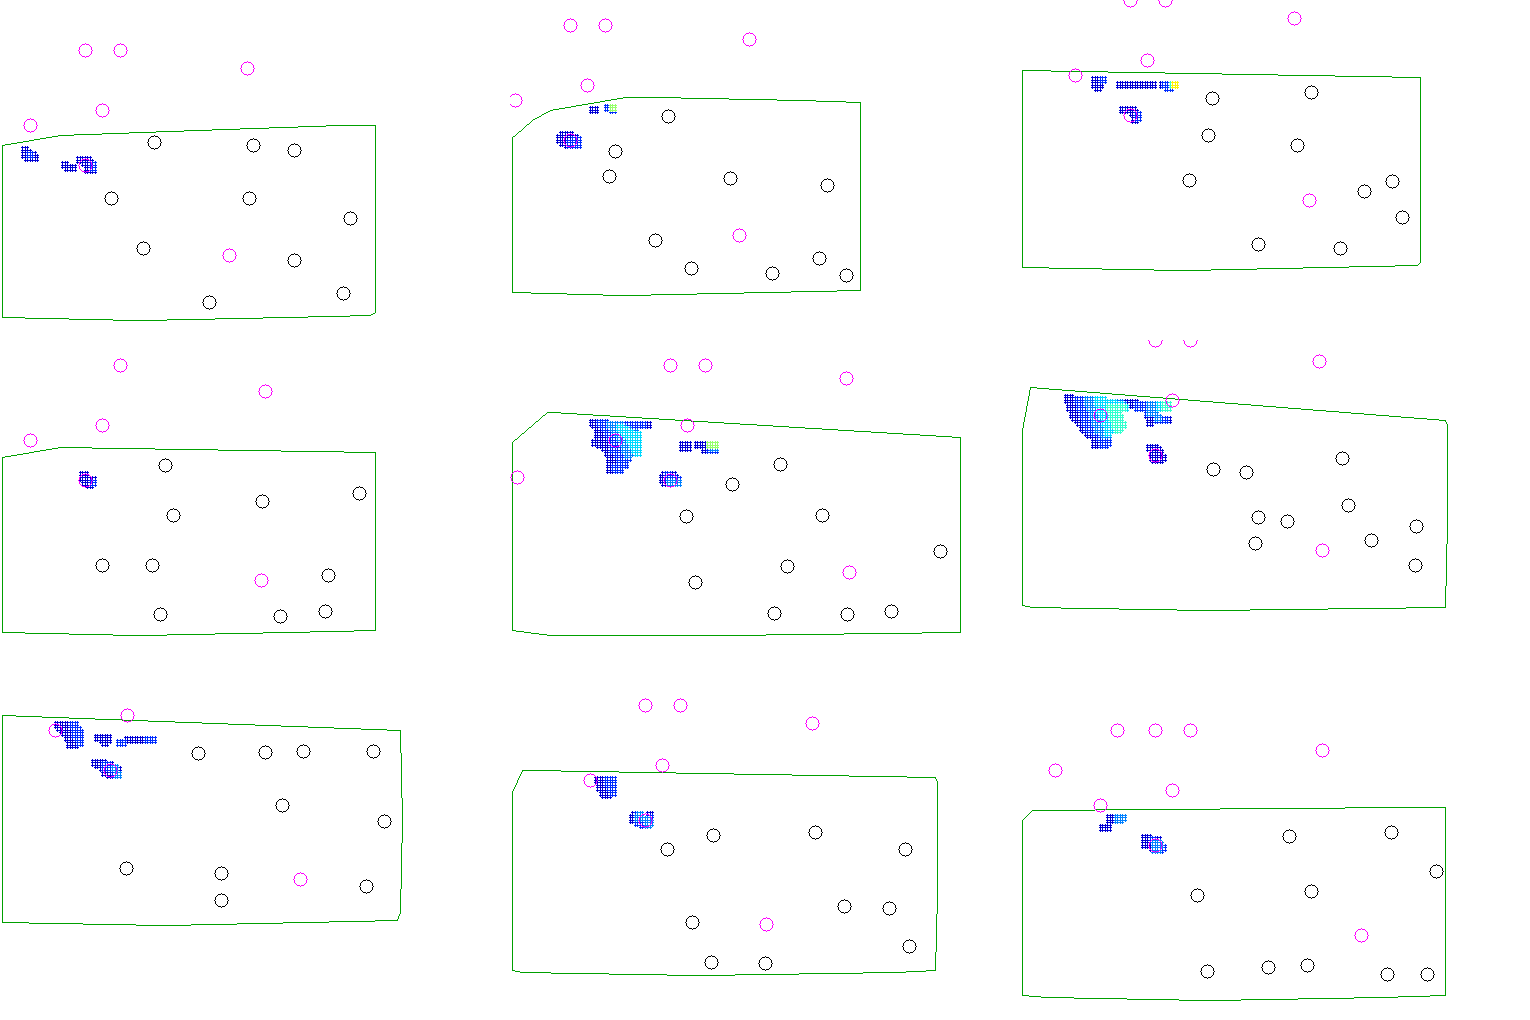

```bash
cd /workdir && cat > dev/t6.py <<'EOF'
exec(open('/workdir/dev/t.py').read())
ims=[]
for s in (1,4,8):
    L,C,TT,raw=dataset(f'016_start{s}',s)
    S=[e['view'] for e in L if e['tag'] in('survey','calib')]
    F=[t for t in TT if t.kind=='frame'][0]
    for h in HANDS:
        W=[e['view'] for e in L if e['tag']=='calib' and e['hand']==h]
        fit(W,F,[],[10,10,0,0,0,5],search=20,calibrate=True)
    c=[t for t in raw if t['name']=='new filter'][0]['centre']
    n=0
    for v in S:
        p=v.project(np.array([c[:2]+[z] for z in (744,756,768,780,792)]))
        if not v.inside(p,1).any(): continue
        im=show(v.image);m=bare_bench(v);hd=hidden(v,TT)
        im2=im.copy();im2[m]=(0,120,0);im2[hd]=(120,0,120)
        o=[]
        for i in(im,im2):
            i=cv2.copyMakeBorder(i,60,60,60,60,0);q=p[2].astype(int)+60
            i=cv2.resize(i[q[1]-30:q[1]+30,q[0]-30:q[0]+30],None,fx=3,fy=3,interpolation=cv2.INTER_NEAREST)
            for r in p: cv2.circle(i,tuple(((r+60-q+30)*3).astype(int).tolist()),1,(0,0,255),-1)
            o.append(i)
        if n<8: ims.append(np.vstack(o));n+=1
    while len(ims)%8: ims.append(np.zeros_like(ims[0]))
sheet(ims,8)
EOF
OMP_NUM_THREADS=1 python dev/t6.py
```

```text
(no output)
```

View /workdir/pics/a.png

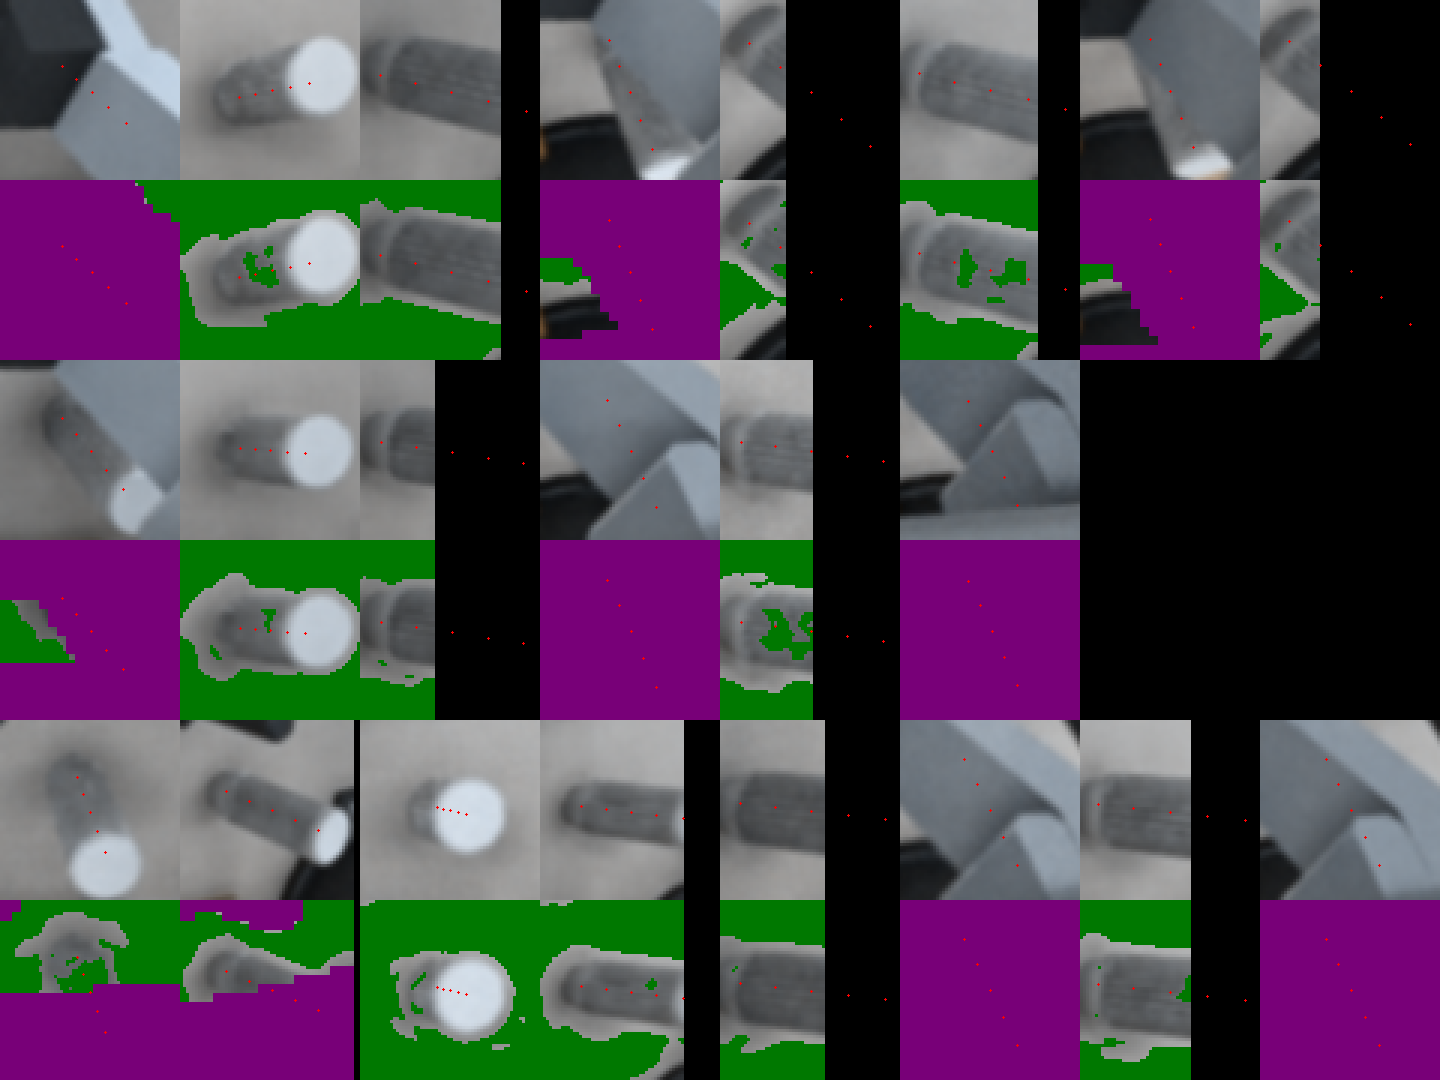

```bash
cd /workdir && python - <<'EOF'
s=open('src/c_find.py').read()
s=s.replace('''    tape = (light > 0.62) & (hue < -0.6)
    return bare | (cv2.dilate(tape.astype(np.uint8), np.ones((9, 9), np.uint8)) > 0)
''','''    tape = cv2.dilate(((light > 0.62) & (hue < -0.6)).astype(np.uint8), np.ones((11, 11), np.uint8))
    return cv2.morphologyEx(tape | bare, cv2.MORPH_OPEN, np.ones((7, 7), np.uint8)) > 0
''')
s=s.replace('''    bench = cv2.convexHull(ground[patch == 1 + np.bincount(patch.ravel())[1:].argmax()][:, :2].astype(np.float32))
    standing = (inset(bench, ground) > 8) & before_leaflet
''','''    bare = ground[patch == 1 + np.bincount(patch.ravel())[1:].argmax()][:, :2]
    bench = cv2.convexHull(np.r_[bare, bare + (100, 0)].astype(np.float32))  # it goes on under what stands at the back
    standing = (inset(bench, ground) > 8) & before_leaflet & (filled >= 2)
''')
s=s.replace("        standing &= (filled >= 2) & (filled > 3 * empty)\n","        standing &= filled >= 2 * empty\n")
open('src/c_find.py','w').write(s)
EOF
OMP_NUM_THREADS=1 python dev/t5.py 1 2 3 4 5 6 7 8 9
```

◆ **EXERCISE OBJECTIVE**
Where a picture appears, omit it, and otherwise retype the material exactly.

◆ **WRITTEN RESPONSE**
```bash
cd /workdir && cat > dev/t6.py <<'EOF'
exec(open('/workdir/dev/t.py').read())
ims=[]
for s in (1,4,8):
    L,C,TT,raw=dataset(f'016_start{s}',s)
    S=[e['view'] for e in L if e['tag'] in('survey','calib')]
    F=[t for t in TT if t.kind=='frame'][0]
    for h in HANDS:
        W=[e['view'] for e in L if e['tag']=='calib' and e['hand']==h]
        fit(W,F,[],[10,10,0,0,0,5],search=20,calibrate=True)
    c=[t for t in raw if t['name']=='new filter'][0]['centre']
    n=0
    for v in S:
        p=v.project(np.array([c[:2]+[z] for z in (744,756,768,780,792)]))
        if not v.inside(p,1).any(): continue
        im=show(v.image);m=bare_bench(v);hd=hidden(v,TT)
        im2=im.copy();im2[m]=(0,120,0);im2[hd]=(120,0,120)
        o=[]
        for i in(im,im2):
            i=cv2.copyMakeBorder(i,60,60,60,60,0);q=p[2].astype(int)+60
            i=cv2.resize(i[q[1]-30:q[1]+30,q[0]-30:q[0]+30],None,fx=3,fy=3,interpolation=cv2.INTER_NEAREST)
            for r in p: cv2.circle(i,tuple(((r+60-q+30)*3).astype(int).tolist()),1,(0,0,255),-1)
            o.append(i)
        if n<8: ims.append(np.vstack(o));n+=1
    while len(ims)%8: ims.append(np.zeros_like(ims[0]))
sheet(ims,8)
EOF
OMP_NUM_THREADS=1 python dev/t6.py
```

```text
(no output)
```

View /workdir/pics/a.png


```bash
cd /workdir && python - <<'EOF'
s=open('src/c_find.py').read()
s=s.replace('''    tape = (light > 0.62) & (hue < -0.6)
    return bare | (cv2.dilate(tape.astype(np.uint8), np.ones((9, 9), np.uint8)) > 0)
''','''    tape = cv2.dilate(((light > 0.62) & (hue < -0.6)).astype(np.uint8), np.ones((11, 11), np.uint8))
    return cv2.morphologyEx(tape | bare, cv2.MORPH_OPEN, np.ones((7, 7), np.uint8)) > 0
''')
s=s.replace('''    bench = cv2.convexHull(ground[patch == 1 + np.bincount(patch.ravel())[1:].argmax()][:, :2].astype(np.float32))
    standing = (inset(bench, ground) > 8) & before_leaflet
''','''    bare = ground[patch == 1 + np.bincount(patch.ravel())[1:].argmax()][:, :2]
    bench = cv2.convexHull(np.r_[bare, bare + (100, 0)].astype(np.float32))  # it goes on under what stands at the back
    standing = (inset(bench, ground) > 8) & before_leaflet & (filled >= 2)
''')
s=s.replace("        standing &= (filled >= 2) & (filled > 3 * empty)\n","        standing &= filled >= 2 * empty\n")
open('src/c_find.py','w').write(s)
EOF
OMP_NUM_THREADS=1 python dev/t5.py 1 2 3 4 5 6 7 8 9
```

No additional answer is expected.